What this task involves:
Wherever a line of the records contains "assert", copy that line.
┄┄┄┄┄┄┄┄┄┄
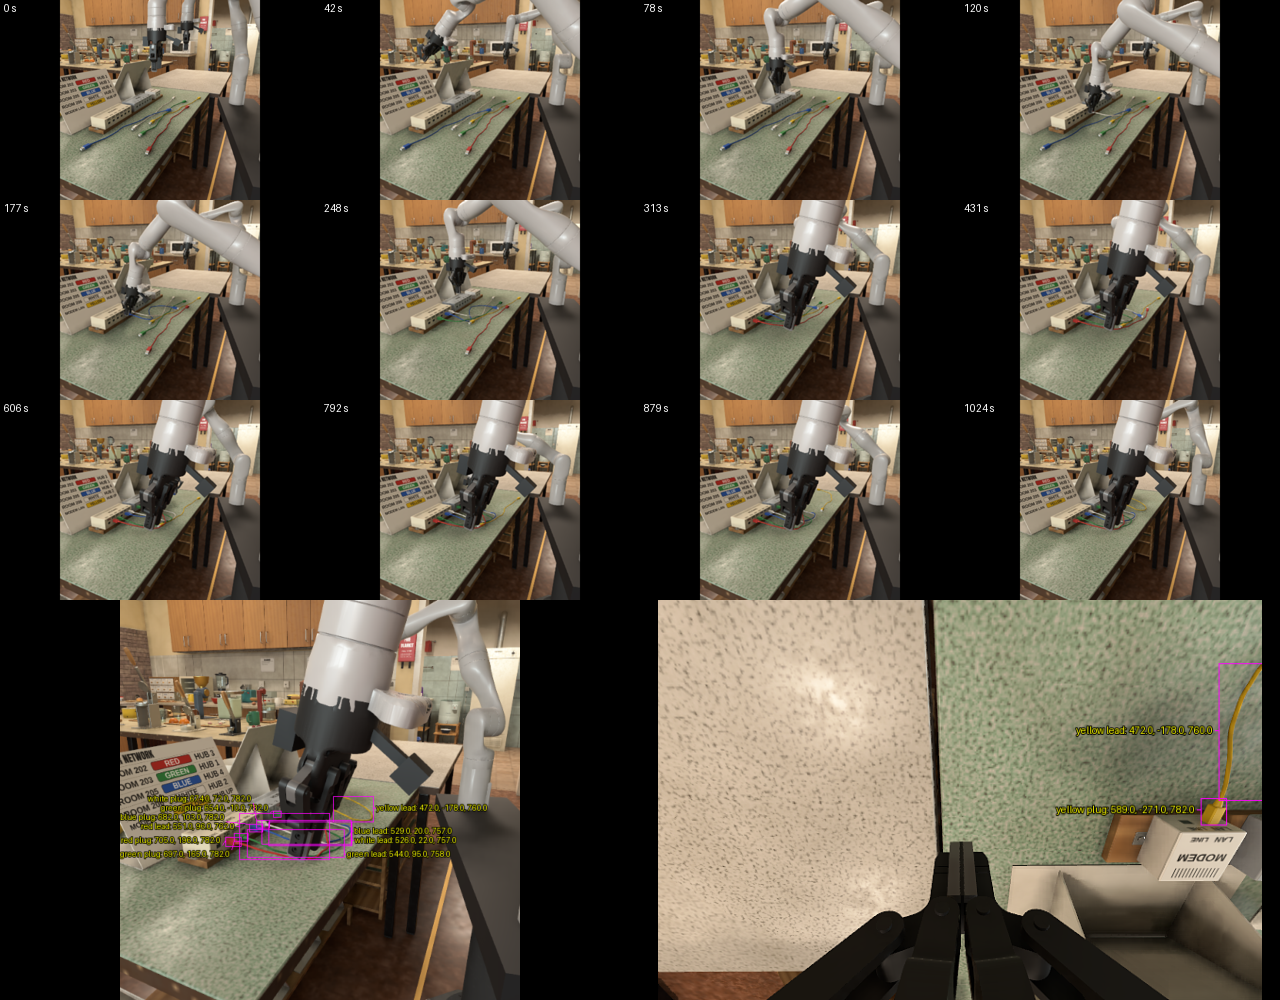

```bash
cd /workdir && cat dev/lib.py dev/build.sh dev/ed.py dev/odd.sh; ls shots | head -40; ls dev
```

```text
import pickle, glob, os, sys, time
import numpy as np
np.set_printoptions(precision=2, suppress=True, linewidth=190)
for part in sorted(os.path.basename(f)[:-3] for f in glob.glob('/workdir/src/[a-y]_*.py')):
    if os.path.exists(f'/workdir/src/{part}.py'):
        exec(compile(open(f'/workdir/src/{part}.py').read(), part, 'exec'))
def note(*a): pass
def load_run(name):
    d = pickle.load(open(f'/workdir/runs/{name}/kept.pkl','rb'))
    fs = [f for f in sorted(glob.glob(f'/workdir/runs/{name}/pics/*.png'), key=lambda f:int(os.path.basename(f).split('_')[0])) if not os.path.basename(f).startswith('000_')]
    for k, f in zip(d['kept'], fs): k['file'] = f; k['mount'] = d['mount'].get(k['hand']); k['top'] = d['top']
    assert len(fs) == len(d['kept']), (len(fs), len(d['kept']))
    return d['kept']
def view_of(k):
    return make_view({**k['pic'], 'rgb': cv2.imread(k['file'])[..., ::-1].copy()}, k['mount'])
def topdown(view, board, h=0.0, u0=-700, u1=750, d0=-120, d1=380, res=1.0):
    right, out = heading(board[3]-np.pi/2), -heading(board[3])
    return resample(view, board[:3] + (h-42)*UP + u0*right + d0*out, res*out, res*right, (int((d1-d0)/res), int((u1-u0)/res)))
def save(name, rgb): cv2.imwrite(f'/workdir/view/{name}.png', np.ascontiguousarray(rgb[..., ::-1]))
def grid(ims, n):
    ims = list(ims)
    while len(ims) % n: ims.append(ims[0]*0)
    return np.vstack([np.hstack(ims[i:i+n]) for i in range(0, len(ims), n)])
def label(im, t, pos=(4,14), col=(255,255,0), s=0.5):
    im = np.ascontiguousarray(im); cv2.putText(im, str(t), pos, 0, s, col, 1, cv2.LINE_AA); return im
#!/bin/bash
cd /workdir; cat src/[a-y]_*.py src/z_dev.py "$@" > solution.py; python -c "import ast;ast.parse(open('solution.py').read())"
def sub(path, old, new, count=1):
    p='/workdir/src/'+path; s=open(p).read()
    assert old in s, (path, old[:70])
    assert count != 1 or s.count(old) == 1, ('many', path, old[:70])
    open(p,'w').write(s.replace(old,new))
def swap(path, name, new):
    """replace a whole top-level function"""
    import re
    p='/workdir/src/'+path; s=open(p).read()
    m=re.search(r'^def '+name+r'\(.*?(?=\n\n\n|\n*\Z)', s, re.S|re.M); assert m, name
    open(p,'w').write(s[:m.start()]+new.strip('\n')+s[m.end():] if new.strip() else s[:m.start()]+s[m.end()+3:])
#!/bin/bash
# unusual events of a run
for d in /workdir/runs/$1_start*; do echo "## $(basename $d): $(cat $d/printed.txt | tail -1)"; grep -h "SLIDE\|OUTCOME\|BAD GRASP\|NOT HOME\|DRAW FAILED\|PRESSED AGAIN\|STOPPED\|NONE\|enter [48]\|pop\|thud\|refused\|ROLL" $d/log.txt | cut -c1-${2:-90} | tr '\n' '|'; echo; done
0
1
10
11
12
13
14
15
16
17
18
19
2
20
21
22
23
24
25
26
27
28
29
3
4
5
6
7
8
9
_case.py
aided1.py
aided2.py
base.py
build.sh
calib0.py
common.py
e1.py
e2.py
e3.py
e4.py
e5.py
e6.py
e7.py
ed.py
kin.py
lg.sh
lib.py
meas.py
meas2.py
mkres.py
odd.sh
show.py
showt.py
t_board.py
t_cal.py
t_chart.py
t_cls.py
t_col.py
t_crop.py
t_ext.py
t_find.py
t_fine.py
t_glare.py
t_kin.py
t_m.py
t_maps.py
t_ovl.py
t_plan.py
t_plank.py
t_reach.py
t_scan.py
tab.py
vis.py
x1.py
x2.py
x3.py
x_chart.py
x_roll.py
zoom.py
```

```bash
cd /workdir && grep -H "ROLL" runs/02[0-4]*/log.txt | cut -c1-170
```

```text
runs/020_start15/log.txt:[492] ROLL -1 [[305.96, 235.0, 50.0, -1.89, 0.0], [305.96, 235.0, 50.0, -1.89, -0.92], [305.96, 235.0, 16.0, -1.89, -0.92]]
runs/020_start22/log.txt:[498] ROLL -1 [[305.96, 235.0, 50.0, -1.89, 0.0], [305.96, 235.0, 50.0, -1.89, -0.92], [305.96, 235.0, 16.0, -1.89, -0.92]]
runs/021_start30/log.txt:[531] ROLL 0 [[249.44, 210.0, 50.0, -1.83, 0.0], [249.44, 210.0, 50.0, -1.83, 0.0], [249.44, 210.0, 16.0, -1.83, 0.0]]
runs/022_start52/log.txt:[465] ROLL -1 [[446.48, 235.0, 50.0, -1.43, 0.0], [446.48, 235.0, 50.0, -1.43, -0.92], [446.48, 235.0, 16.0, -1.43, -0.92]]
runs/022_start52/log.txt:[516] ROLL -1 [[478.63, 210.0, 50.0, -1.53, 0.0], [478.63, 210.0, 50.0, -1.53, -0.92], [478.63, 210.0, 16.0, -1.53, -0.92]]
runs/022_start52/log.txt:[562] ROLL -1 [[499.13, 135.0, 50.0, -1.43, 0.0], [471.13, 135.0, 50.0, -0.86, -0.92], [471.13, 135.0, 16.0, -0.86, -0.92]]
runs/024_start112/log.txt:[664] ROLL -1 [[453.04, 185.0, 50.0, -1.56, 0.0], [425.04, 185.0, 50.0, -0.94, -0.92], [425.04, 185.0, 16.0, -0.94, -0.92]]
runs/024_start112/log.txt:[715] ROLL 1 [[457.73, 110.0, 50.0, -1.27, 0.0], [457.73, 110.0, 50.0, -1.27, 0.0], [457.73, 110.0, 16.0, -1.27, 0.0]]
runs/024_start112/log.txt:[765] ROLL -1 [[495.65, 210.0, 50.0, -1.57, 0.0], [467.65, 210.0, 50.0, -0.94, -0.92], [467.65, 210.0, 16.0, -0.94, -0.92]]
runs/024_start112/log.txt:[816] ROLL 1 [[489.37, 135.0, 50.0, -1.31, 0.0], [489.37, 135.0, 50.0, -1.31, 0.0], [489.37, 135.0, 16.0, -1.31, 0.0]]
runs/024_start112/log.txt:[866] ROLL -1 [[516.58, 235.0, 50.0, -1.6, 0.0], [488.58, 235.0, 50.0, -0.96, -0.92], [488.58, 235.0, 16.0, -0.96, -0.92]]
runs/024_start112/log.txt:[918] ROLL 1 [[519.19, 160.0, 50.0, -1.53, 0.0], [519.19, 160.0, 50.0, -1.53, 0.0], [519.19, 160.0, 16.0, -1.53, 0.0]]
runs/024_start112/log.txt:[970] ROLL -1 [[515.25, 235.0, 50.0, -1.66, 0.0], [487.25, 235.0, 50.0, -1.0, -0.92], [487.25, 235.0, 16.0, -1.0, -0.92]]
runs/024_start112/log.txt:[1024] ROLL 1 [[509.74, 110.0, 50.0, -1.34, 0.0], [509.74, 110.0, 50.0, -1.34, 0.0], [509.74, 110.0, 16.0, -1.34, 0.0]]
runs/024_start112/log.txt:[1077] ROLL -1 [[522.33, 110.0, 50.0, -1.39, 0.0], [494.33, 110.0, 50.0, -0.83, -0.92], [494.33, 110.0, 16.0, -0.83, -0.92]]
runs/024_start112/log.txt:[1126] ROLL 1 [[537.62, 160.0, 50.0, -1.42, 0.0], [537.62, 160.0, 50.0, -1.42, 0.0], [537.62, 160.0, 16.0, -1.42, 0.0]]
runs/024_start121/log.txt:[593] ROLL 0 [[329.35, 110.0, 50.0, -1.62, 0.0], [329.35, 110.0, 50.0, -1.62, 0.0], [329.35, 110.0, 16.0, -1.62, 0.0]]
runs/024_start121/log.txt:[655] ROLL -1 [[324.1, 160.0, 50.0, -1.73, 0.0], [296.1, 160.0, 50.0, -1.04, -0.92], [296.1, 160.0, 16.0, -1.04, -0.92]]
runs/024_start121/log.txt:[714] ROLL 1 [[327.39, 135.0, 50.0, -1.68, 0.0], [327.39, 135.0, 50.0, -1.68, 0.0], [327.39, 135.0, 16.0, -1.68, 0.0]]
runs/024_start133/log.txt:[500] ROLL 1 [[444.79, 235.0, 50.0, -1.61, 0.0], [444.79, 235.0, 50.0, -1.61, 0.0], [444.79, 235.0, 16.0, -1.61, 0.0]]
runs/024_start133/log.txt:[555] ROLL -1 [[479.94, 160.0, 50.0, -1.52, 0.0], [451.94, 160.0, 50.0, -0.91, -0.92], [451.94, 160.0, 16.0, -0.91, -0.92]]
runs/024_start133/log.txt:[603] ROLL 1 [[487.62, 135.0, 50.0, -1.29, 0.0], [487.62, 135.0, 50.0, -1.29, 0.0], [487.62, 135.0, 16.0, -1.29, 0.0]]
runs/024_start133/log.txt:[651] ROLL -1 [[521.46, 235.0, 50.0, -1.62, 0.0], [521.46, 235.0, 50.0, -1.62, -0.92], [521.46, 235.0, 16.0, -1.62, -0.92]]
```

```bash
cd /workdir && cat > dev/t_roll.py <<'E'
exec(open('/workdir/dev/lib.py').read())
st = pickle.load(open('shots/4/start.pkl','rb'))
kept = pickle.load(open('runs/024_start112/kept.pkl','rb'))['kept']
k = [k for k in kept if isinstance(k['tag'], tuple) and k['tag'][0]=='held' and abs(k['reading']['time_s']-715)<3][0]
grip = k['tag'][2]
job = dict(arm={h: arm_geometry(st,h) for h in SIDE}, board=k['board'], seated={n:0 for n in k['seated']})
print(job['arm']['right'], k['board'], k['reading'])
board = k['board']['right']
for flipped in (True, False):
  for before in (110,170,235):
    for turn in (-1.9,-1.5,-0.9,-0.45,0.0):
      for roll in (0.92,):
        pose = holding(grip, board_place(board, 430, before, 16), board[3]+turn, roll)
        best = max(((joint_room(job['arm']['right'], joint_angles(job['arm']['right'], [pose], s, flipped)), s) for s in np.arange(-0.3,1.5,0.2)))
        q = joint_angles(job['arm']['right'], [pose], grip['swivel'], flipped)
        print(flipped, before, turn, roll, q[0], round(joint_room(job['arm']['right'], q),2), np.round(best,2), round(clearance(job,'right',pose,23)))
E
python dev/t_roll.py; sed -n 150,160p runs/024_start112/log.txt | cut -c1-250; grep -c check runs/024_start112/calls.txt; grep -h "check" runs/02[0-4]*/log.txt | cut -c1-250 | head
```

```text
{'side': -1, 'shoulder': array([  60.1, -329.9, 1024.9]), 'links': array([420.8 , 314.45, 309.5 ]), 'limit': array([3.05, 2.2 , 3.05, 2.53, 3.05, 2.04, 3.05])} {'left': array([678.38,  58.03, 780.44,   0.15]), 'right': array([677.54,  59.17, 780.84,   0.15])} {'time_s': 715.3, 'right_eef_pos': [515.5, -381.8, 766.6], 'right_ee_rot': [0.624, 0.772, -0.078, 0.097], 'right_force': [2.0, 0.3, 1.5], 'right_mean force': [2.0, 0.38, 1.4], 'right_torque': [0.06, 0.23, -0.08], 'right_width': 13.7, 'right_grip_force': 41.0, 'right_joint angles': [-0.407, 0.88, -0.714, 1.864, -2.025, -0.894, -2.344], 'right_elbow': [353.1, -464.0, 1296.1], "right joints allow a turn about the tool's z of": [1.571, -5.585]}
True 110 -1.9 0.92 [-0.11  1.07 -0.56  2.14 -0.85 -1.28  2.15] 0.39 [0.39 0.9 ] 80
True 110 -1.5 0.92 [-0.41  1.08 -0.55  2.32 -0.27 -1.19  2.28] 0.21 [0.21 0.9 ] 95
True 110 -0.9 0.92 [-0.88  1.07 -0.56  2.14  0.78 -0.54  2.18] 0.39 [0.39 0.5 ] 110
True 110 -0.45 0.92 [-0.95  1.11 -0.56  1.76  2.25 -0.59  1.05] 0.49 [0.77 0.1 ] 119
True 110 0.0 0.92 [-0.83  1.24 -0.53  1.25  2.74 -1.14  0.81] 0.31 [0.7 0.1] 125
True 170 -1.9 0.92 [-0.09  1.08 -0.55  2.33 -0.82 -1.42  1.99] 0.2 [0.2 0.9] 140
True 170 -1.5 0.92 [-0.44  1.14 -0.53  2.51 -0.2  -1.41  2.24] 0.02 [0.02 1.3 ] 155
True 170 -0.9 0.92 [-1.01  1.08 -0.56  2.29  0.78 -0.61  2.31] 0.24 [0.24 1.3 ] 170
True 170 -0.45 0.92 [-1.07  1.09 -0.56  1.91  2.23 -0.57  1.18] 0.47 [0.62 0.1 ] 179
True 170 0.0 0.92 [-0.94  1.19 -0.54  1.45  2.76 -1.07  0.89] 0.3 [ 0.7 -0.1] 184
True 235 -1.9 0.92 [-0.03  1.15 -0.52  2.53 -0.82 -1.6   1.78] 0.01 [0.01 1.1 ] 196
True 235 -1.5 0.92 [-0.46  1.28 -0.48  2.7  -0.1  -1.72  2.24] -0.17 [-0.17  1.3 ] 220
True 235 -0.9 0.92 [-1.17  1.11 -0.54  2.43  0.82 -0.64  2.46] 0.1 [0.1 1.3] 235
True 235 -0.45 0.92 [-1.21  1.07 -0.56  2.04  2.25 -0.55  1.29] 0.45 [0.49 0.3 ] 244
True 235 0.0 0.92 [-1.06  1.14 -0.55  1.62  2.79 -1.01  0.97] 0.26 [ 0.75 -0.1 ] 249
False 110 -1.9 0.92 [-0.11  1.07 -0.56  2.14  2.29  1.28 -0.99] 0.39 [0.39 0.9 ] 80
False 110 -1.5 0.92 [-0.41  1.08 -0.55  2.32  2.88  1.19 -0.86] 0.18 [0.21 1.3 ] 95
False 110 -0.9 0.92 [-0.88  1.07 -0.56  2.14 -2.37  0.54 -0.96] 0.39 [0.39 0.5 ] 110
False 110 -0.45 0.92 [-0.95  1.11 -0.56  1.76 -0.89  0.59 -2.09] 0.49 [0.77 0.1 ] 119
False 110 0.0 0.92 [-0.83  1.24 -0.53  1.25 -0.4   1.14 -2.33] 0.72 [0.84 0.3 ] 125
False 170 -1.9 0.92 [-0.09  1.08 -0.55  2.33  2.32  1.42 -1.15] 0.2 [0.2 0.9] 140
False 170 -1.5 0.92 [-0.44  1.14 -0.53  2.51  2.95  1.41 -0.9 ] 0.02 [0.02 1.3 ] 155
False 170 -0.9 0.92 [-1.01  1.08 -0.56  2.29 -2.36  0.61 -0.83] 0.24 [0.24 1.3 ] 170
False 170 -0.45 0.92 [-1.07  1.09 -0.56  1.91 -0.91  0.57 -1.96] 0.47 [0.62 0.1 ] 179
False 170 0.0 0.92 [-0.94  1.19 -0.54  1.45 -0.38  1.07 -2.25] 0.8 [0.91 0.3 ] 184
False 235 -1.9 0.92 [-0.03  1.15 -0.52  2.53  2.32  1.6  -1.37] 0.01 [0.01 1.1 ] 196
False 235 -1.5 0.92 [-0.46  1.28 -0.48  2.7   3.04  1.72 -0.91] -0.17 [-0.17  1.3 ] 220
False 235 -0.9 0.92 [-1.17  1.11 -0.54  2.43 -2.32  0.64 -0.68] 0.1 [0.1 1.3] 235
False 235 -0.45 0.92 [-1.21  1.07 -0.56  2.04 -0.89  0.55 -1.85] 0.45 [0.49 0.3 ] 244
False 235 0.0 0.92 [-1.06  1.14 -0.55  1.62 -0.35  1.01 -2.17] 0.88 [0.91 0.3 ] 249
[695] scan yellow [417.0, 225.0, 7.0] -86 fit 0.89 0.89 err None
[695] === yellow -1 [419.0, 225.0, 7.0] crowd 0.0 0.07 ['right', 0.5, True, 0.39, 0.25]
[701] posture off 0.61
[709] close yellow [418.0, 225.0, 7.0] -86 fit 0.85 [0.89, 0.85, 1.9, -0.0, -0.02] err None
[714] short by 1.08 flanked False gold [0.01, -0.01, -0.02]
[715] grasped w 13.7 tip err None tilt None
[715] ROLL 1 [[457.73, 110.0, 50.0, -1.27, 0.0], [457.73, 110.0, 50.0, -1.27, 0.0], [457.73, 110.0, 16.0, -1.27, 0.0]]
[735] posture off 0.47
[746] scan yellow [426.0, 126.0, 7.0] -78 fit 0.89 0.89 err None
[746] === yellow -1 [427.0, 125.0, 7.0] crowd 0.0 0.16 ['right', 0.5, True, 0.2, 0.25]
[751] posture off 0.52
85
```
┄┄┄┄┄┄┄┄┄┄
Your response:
    assert len(fs) == len(d['kept']), (len(fs), len(d['kept']))
    assert old in s, (path, old[:70])
    assert count != 1 or s.count(old) == 1, ('many', path, old[:70])
    m=re.search(r'^def '+name+r'\(.*?(?=\n\n\n|\n*\Z)', s, re.S|re.M); assert m, name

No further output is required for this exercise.